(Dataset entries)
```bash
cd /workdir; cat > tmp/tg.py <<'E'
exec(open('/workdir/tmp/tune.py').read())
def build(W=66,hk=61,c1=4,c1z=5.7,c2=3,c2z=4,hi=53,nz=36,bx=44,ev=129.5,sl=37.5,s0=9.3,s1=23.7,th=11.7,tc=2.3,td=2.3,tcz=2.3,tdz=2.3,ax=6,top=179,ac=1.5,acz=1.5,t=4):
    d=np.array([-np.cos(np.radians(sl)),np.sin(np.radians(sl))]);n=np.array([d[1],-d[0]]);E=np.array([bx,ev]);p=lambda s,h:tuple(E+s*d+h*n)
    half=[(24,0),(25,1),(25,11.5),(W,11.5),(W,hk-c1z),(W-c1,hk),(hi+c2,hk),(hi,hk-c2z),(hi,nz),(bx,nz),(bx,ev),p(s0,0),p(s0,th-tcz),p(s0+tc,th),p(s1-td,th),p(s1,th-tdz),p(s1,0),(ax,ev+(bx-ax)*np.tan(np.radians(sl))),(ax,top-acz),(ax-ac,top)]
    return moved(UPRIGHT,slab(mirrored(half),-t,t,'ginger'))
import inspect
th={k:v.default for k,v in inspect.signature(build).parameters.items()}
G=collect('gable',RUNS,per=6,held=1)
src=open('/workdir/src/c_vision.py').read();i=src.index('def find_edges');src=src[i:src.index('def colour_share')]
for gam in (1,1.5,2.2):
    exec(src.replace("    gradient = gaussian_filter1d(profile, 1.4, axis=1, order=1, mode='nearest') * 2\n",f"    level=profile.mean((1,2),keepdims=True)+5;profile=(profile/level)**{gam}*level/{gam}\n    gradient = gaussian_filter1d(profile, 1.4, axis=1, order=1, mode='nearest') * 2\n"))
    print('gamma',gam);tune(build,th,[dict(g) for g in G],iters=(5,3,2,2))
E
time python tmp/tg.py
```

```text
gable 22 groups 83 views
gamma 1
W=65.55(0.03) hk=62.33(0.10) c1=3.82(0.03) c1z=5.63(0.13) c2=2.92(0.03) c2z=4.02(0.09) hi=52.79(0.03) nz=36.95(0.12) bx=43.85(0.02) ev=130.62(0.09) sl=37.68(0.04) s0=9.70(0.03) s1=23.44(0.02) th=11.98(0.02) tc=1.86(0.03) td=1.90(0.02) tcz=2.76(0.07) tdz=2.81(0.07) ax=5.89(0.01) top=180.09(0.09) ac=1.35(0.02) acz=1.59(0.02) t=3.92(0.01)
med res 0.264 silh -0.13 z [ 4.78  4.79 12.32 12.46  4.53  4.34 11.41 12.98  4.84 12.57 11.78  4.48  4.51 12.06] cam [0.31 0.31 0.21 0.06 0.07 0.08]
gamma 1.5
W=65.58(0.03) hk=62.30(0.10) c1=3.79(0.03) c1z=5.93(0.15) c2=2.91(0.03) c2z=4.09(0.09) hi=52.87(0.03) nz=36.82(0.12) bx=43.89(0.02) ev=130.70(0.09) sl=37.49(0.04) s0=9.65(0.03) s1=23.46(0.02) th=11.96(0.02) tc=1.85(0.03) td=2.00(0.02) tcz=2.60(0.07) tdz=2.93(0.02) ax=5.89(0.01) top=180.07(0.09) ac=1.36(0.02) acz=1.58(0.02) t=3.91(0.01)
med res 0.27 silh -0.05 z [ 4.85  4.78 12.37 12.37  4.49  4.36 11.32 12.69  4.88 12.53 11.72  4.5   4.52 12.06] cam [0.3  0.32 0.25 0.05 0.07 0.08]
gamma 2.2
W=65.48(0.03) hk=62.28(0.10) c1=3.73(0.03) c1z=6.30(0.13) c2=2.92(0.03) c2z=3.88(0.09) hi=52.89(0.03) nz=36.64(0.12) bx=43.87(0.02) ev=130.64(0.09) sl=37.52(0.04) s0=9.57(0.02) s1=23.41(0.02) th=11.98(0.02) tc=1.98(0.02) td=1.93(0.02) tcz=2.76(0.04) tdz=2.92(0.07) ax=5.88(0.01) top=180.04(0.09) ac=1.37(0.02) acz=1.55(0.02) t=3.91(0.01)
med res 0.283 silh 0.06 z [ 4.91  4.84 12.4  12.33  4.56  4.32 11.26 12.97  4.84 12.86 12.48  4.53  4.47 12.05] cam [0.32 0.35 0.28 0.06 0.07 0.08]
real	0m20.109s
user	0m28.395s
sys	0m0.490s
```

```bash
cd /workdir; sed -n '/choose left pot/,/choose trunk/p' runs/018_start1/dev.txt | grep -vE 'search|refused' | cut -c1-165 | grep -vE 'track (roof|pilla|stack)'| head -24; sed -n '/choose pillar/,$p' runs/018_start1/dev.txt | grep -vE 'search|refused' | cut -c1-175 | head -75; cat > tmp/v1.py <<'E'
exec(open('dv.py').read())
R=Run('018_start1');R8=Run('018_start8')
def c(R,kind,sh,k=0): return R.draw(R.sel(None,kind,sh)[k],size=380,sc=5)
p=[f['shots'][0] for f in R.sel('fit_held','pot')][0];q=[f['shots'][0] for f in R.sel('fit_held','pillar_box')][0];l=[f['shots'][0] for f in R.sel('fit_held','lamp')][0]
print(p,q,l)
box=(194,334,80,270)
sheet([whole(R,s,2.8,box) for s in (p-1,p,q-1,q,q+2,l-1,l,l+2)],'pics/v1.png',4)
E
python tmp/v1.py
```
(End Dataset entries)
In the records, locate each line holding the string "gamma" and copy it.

    print('gamma',gam);tune(build,th,[dict(g) for g in G],iters=(5,3,2,2))
gamma 1
gamma 1.5
gamma 2.2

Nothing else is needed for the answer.